Often a trust is a good beneficiary choice because it helps you maintain maximum control over who gets your life insurance money.
Sometimes, unfortunately, some of your family members might start arguing over your insurance money, so naming your trust as your beneficiary will make sure your actual beneficiary gets the money and not someone else.
Also, you can make sure your minor children or disabled family members get your life insurance money and not someone else since they cannot be listed as beneficiaries.
With a trust, you may also avoid estate and other taxes.
Don’t have a trust set up yet? Don’t know what a trust is? Make sure you talk to a financial advisor regarding setting up a trust and making that trust the beneficiary of your life insurance.
Estates (your money will go here if you don’t choose a beneficiary)
Your estate is a list of everything you own, including your home, cash, cars and more. If you don’t choose a beneficiary, your insurance money (death benefit) will probably go to your estate. Make sure to contact a financial advisor about this since there may be tax consequences.
Who CAN’T (or shouldn’t) you name as your beneficiary?
Unfortunately, pets cannot be listed directly as the beneficiary of your life insurance policy. However, you can set up a trust for your pets to receive the some or all of your life insurance money with instructions that the money should go to your pet. A financial advisor will help you complete the proper paperwork and make sure you word everything correctly. If you do this, you certainly don’t need to leave everything to your pet. You can designate some of the money for your pet and divide the rest up as you like, for example – your children or grandchildren.
Petfinder.com has an extensive list of options you may consider to provide for your pets after you are gone. Often family and friends will offer to take in your pets. Make sure you talk about this with them in advance and even go over the pet’s detailed care requirements.

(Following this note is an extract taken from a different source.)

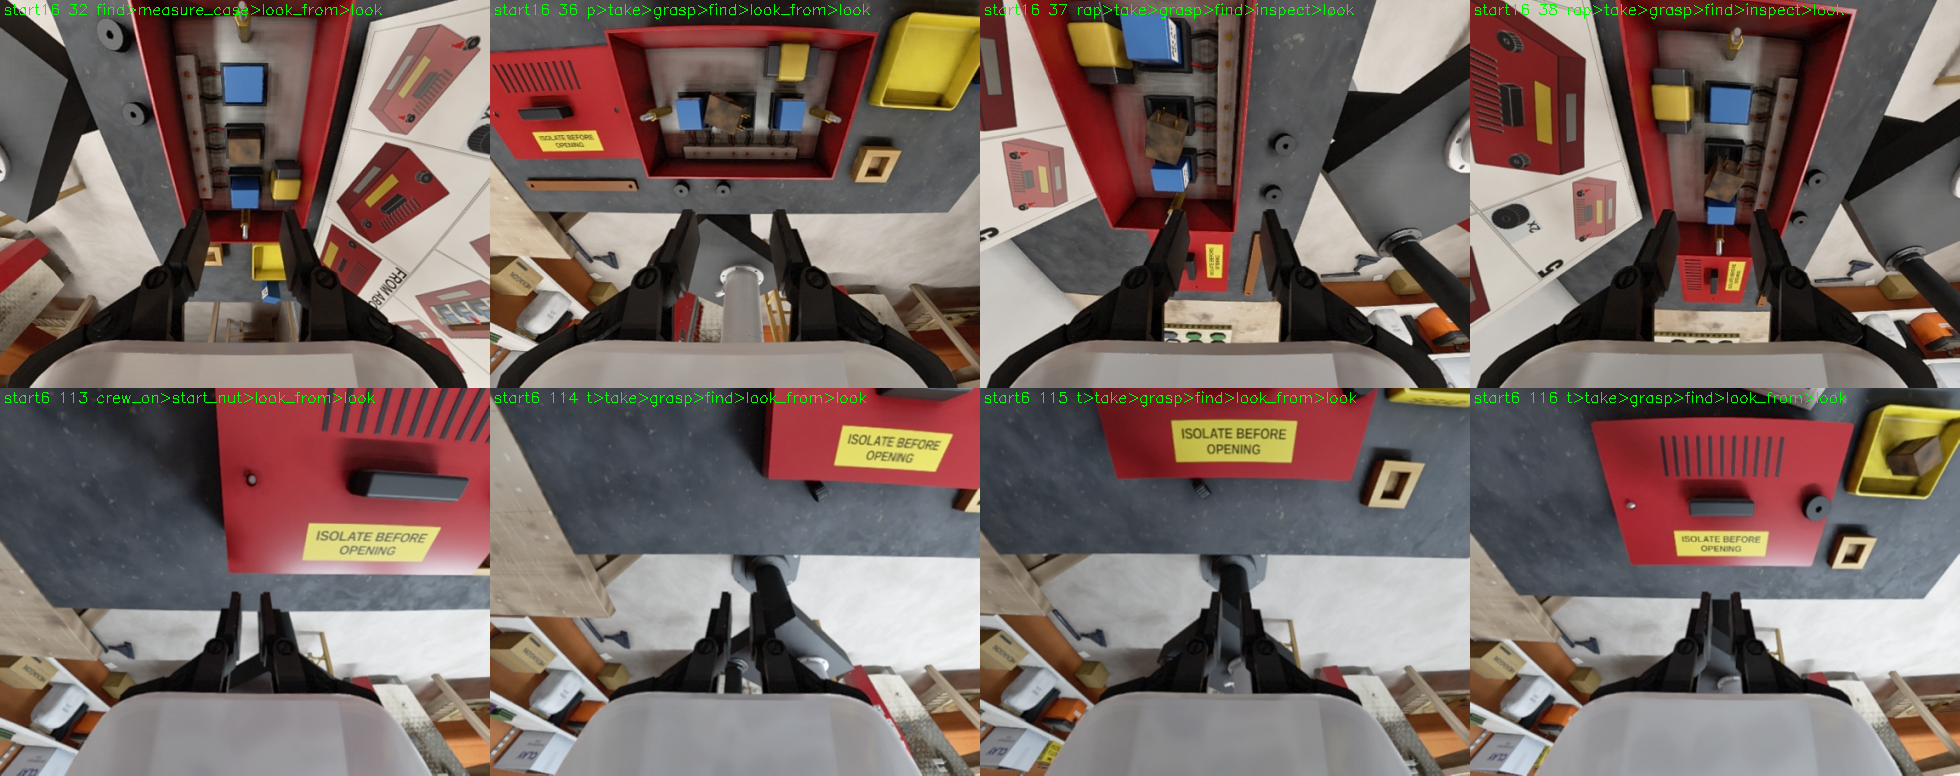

When someone talks about leaving money to a pet, often people only think of a dog or cat, but take a parrot for example. Parrots can live over 50 years. Or horses can often can live over 25 years. Some people even have tortoises as pets, and those have been known to live over 100 year! It’s not only dogs and cats who need to be cared for after their owner passes away.
If there is no one you feel you can trust to be a good pet parent for your furry/feathered/etc. friend, take the time to research rescue and care facilities as a backup, such as the Free Flight Exotic Bird Sanctuary or the 7 Springs Farm. You can use your life insurance money to pay for these services after you pass away. Check with your insurance agent for more details.
A minor is usually someone under 18 or 21 years old, depending on the state. There are two reasons why you shouldn’t designate a minor to receive your death benefit.
First, minors, in most states, aren’t old enough to accept benefits, so you’ll have to find another person to be the beneficiary (like a trusted family member or a trust) for them until they reach a suitable age.
Second, minors aren’t always the most responsible when given control of large sums of money all at once. Remember that trust we just talked about? You can set a trust to pay out the money when your young adult is a more suitable age and can be more responsible. This age just depends on the individual.
A trust is often the most recommended way to make sure a minor gets your life insurance money. If you decide to name a trusted adult instead, there could be complications. If that person were to go through a bankruptcy, divorce or more, the life insurance money could be lost.
There are other ways to make sure a minor gets your life insurance money in addition to a trust or a trusted guardian. Please check with your financial advisor for these details.
The Deceased or Imprisoned
The first one is self-explanatory. If you name a dead person as your beneficiary, it’ll be like you never even named one in the first place. Your agent should make this clear to you when you fill out your paperwork and help you choose a more suitable recipient.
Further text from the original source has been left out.